Investment in infrastructure for more effective circulation of people and goods will have an economic multiplier effect
Investment in infrastructure for more effective circulation of people and goods will have an economic multiplier effect. Image: Arvind Yadav/HT PHOTO

By Ryan Christopher Sequeira (M.P.S. RE ’20)

In the aftermath of the ongoing Covid-19 pandemic, India is likely to experience a behavioural change in urban mobility. Due to lasting concerns about transmission and a newfound aptitude for working from home, we must expect an overall reduced demand and an increased preference for personal modes of transport. Unhindered, there is a high likelihood that there would be a permanent modal shift towards automobiles that would spatially and environmentally overload our cities and substantively impact our quality of life. Consequentially, this would threaten the financial viability of transit operators, especially those already stretched thin before the hit in ridership, and will further tilt the scales away from an optimal urban transportation landscape.

On the other hand, this crisis also presents an opportunity to guide the recovery of urban transport towards long-term development goals. Transport networks in Indian cities, whether public or private, road or rail-based, are severely overburdened. Investment in infrastructure to address more effective circulation and interchange of people and goods will have an economic multiplier effect — both job-creation in the present and boosting growth and productivity in the future. But where should we focus our energy and resources to have long-lasting and positive change while providing the most bang for our buck?
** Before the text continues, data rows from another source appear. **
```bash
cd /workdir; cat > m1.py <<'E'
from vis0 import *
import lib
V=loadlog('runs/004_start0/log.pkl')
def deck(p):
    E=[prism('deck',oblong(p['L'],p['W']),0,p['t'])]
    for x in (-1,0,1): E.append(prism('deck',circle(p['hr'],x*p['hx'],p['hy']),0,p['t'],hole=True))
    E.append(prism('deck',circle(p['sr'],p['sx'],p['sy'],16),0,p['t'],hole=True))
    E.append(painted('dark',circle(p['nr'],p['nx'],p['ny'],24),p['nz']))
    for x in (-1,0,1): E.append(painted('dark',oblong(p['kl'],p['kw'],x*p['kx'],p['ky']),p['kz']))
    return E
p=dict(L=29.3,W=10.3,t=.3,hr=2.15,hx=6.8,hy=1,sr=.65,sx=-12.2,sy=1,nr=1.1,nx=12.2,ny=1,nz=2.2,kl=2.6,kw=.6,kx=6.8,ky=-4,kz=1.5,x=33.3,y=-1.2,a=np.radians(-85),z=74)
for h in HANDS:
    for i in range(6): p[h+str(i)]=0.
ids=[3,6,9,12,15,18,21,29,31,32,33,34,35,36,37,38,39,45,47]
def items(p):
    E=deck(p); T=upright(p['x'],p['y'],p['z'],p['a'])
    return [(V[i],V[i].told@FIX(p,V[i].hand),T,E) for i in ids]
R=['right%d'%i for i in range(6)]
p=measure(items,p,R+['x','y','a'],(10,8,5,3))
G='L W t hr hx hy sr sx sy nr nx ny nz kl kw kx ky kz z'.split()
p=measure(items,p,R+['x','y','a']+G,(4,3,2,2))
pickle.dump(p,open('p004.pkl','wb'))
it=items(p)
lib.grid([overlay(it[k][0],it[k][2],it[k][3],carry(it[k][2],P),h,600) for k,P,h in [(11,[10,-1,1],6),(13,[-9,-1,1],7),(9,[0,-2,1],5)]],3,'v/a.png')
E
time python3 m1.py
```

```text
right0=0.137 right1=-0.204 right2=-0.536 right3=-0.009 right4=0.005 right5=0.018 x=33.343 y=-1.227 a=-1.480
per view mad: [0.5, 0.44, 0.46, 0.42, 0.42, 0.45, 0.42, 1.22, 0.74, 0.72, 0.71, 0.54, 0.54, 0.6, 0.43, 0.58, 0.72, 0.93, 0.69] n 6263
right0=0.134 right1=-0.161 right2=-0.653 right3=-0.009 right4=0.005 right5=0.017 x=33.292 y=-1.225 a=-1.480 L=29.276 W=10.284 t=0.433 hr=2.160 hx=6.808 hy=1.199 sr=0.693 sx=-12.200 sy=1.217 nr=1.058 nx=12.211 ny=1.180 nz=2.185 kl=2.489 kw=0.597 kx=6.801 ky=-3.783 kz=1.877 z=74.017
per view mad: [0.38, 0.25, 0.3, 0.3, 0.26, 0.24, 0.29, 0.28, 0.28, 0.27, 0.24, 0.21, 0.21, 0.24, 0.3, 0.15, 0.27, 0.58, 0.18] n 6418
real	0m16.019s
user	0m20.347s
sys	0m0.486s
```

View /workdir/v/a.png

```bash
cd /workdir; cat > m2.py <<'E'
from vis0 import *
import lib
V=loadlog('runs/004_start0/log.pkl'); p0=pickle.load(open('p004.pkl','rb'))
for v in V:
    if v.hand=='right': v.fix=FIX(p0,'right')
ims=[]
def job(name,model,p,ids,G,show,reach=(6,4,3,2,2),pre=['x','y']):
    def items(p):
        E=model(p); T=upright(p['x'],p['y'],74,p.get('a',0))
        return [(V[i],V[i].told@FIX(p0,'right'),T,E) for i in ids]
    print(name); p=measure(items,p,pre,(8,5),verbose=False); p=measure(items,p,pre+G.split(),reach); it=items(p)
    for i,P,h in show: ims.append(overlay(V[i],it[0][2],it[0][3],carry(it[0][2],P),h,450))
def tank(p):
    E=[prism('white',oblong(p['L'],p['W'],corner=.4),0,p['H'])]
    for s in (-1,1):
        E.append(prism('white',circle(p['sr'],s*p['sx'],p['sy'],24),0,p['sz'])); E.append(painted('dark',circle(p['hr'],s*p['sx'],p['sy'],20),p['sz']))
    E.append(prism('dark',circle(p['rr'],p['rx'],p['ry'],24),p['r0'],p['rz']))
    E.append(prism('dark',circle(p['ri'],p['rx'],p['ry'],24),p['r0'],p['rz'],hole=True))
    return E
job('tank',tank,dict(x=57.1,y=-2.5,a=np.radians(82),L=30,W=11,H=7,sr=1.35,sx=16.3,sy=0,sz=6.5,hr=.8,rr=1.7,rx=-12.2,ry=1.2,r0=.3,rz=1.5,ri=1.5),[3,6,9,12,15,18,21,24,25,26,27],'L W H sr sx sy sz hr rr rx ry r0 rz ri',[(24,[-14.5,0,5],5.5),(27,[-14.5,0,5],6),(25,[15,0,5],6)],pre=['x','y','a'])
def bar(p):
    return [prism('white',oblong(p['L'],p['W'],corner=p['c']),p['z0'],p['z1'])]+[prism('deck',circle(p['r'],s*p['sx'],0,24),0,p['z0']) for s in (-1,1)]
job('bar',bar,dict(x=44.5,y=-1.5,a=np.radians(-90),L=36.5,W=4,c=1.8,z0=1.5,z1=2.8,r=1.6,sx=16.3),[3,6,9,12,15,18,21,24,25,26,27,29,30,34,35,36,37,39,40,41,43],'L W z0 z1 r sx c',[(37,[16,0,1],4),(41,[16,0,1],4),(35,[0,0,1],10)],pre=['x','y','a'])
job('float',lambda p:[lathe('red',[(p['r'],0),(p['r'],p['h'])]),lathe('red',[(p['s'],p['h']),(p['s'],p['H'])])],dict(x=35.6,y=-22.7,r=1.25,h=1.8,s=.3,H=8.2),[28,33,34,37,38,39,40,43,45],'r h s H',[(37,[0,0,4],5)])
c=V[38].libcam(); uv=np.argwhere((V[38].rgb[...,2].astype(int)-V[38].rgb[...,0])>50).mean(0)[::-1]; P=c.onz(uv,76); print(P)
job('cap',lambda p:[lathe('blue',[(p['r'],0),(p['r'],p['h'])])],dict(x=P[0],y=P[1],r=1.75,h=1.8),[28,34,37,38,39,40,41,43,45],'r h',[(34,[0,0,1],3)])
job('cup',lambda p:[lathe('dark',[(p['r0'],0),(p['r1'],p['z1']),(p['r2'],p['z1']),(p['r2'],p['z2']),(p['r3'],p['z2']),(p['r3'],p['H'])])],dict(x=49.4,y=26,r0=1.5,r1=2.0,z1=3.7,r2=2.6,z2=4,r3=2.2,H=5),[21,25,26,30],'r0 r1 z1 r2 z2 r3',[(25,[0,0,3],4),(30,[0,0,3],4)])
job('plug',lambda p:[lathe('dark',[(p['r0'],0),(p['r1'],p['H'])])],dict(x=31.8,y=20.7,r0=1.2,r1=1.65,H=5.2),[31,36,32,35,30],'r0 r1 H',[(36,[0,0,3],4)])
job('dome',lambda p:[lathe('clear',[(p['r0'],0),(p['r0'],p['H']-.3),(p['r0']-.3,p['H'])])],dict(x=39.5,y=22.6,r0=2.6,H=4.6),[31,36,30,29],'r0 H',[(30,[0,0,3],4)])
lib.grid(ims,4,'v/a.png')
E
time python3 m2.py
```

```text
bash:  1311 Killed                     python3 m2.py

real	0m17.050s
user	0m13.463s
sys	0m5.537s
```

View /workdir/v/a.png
First, direct efforts towards accessibility instead of only mobility. While mobility focuses on movement of people and goods and the distances they cover, accessibility emphasises the ability of people to obtain the same goods, services, and activities without necessarily having to move, or at least move as much. Accessibility necessitates rethinking our cities to optimally integrate transportation with land uses to increase proximity, connectivity, and convenience. One method for this, Transit Oriented Development (TOD), has been discussed and studied in the Indian context for over a decade, with even a National TOD Policy framed in 2017, but little progress has been seen on ground. TOD is a concept that has come of age, and its implementation to enable access to live-work-play triangles without needing to commute long distances will be a game-changer for the urbanscape.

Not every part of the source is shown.